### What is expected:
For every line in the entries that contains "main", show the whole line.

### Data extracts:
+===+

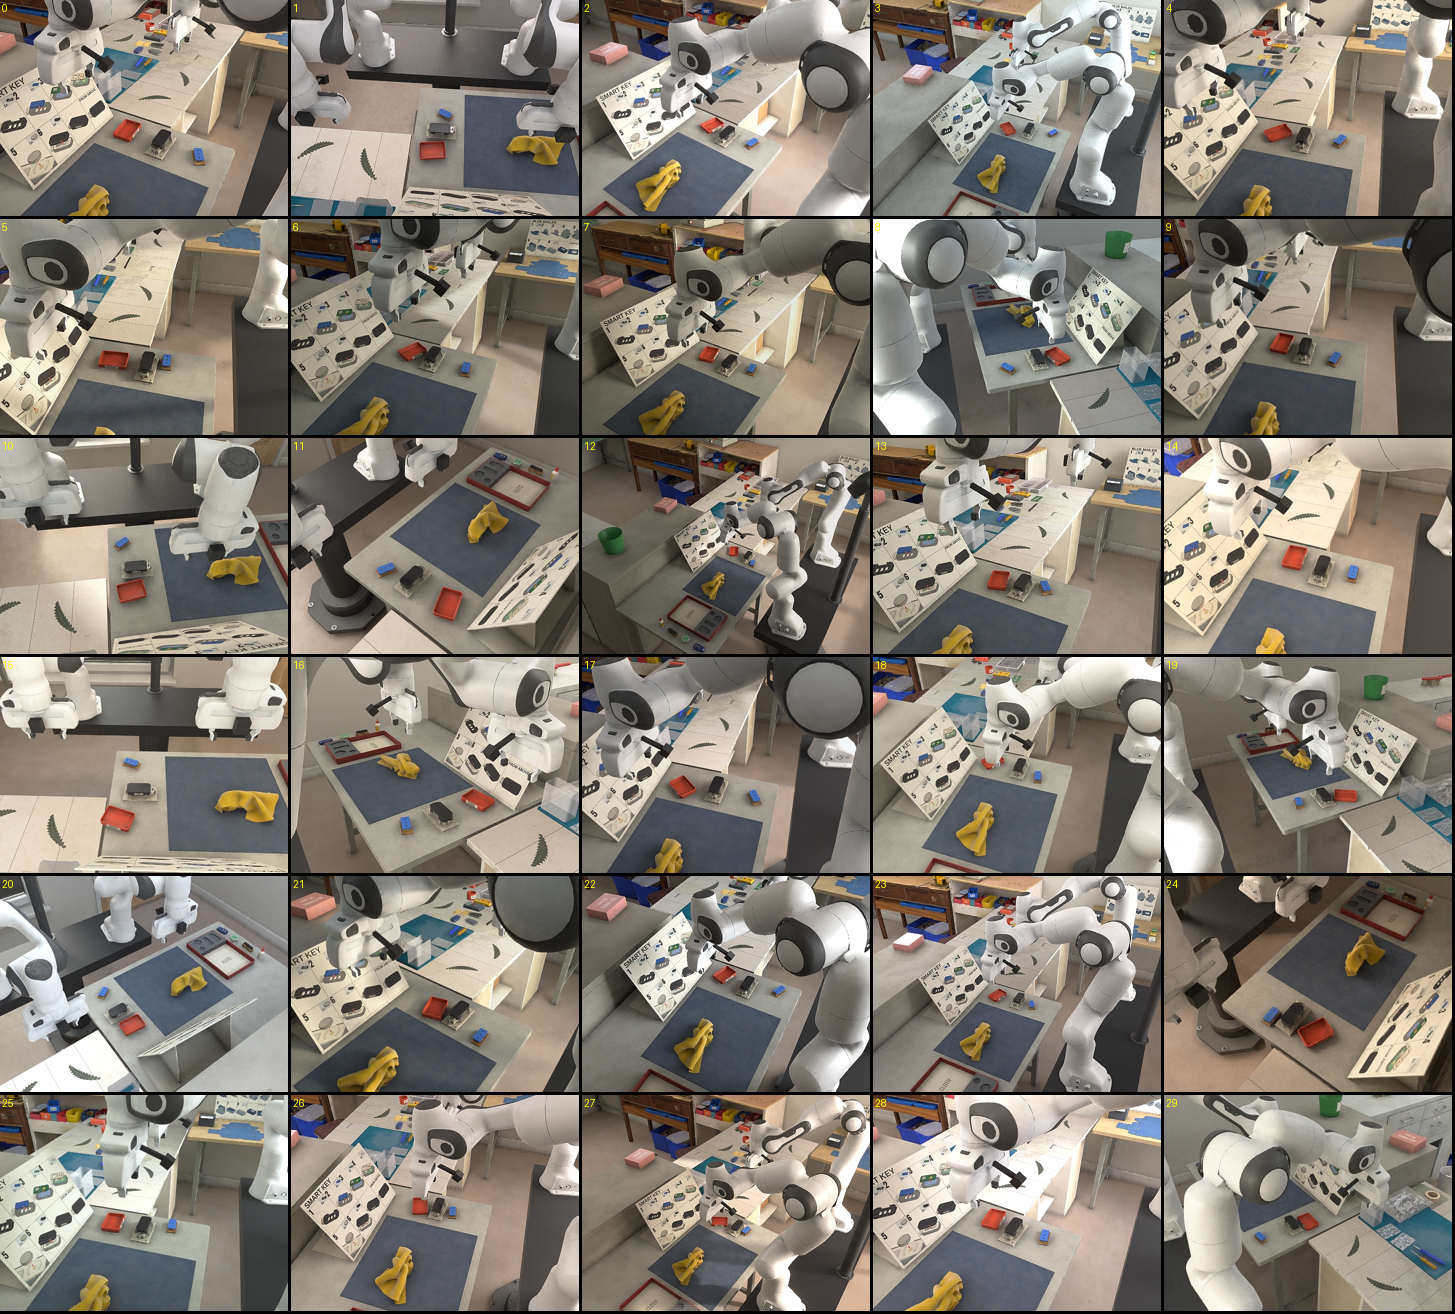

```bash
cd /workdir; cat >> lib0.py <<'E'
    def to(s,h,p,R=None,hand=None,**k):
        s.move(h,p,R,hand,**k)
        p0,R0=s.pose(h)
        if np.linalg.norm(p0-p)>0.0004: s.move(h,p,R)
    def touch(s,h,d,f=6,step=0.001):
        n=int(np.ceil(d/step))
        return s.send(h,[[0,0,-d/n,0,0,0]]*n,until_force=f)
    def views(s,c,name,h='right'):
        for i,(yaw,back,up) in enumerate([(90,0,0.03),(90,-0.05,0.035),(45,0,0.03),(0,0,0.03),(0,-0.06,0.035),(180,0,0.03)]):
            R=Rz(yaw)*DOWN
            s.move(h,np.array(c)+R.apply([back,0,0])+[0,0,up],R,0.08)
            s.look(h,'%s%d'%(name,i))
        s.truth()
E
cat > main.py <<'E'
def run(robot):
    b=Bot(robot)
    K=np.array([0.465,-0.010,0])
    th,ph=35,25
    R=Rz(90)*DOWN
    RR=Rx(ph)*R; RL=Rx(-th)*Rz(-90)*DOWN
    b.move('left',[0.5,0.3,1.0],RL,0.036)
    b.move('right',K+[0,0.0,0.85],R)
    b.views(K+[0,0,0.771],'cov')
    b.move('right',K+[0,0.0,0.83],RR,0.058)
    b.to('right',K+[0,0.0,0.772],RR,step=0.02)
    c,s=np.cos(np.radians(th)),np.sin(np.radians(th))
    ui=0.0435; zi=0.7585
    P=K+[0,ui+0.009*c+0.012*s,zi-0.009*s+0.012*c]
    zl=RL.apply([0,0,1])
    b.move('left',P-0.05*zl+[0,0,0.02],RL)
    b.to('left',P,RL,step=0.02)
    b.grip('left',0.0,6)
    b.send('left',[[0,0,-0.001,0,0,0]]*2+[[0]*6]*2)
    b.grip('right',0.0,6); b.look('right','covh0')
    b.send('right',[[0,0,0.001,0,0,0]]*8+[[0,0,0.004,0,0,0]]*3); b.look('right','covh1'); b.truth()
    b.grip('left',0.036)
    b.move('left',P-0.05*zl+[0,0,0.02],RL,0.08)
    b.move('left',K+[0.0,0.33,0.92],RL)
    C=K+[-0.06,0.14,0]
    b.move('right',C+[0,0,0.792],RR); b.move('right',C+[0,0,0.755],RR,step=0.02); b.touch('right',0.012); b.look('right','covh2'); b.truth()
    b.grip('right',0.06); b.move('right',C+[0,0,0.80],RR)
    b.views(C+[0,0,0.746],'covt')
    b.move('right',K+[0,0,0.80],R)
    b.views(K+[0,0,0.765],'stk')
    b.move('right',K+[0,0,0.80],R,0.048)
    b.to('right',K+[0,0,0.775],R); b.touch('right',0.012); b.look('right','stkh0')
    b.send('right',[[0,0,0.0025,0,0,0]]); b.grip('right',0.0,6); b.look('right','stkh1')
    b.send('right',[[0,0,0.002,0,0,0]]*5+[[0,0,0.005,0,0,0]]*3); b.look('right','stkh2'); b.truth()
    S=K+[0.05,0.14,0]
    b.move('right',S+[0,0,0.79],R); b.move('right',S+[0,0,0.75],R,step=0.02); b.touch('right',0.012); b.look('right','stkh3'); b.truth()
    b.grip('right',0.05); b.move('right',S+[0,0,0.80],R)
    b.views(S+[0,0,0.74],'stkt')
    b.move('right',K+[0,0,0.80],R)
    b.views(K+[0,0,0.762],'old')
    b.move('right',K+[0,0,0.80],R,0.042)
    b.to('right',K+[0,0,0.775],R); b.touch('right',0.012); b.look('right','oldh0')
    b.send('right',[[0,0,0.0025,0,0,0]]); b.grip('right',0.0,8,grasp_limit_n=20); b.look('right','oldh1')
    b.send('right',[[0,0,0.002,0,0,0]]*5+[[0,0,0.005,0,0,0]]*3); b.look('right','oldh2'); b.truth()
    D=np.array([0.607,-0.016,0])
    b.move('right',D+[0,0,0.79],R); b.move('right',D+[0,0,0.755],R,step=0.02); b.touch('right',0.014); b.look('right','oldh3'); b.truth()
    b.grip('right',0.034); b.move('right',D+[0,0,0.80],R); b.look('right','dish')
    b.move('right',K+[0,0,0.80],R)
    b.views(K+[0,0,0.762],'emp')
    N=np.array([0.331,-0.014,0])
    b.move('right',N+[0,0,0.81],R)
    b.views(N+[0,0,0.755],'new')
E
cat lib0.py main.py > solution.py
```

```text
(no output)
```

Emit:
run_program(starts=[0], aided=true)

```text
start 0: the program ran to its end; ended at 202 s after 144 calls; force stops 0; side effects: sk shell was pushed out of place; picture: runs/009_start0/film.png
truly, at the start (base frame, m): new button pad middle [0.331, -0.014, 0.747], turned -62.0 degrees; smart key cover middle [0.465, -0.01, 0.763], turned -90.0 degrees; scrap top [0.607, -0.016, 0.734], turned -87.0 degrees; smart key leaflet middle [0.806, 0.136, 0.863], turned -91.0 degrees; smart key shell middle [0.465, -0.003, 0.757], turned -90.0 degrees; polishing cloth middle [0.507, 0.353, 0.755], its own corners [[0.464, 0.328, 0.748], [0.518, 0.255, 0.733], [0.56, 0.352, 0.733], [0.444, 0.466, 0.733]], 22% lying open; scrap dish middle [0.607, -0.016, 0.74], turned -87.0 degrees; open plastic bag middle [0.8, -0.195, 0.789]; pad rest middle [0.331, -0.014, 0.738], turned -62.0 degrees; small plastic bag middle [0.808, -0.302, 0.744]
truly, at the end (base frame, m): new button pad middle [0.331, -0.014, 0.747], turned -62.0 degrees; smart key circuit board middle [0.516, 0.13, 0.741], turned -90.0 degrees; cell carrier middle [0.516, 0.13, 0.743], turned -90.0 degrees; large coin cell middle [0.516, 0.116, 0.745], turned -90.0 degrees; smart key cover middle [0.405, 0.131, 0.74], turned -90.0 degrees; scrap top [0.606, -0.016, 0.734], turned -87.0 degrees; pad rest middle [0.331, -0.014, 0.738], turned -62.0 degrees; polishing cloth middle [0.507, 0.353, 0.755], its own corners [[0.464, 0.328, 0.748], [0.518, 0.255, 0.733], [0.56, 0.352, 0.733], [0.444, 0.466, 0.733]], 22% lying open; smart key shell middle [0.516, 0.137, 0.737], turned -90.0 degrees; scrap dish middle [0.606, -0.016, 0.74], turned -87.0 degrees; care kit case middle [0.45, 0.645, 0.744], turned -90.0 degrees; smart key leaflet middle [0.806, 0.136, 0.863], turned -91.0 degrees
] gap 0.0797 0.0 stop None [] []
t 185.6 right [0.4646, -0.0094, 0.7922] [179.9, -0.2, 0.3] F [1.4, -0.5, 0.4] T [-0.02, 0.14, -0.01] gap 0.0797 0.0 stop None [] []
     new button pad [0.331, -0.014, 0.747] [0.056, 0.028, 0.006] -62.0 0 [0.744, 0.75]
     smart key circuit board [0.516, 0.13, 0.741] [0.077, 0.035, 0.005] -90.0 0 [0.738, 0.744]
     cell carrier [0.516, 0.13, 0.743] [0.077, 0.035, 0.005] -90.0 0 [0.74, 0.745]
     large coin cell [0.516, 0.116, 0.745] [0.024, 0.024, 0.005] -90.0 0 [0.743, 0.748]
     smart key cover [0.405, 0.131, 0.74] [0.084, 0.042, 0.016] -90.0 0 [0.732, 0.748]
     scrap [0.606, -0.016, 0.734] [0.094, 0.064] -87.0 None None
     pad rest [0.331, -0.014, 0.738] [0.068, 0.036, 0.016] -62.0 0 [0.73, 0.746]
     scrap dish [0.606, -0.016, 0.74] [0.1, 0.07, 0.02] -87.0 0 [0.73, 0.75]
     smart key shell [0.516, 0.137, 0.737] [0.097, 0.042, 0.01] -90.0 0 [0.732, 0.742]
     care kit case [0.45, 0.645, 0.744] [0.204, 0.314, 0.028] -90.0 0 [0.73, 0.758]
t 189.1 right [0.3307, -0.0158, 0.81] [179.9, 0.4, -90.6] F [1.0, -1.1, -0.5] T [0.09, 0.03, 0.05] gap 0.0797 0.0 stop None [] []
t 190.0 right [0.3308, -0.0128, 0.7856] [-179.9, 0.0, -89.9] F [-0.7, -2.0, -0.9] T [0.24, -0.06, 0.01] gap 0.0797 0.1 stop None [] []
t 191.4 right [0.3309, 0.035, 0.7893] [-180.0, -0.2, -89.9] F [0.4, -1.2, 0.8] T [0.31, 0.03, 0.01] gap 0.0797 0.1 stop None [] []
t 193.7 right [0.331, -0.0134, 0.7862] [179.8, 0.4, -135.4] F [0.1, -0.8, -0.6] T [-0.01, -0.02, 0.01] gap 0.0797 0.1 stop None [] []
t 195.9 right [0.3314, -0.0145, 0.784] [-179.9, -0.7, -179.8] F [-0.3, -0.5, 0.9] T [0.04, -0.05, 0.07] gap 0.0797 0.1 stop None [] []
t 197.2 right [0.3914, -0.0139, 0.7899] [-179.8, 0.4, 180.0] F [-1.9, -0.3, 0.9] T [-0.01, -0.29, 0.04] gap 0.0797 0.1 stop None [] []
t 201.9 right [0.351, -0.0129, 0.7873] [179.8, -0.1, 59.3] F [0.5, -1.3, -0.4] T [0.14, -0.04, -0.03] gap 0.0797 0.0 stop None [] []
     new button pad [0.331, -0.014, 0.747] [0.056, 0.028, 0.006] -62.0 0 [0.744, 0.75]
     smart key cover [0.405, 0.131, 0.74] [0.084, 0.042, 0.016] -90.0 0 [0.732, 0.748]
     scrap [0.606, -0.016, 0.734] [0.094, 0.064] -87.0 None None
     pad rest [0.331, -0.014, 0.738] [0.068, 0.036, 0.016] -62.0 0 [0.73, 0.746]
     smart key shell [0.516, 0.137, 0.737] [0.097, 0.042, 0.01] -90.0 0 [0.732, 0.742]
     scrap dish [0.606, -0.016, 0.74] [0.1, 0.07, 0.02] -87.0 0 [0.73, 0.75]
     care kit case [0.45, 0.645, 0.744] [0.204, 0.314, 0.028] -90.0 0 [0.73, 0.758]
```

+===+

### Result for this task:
cat > main.py <<'E'
cat lib0.py main.py > solution.py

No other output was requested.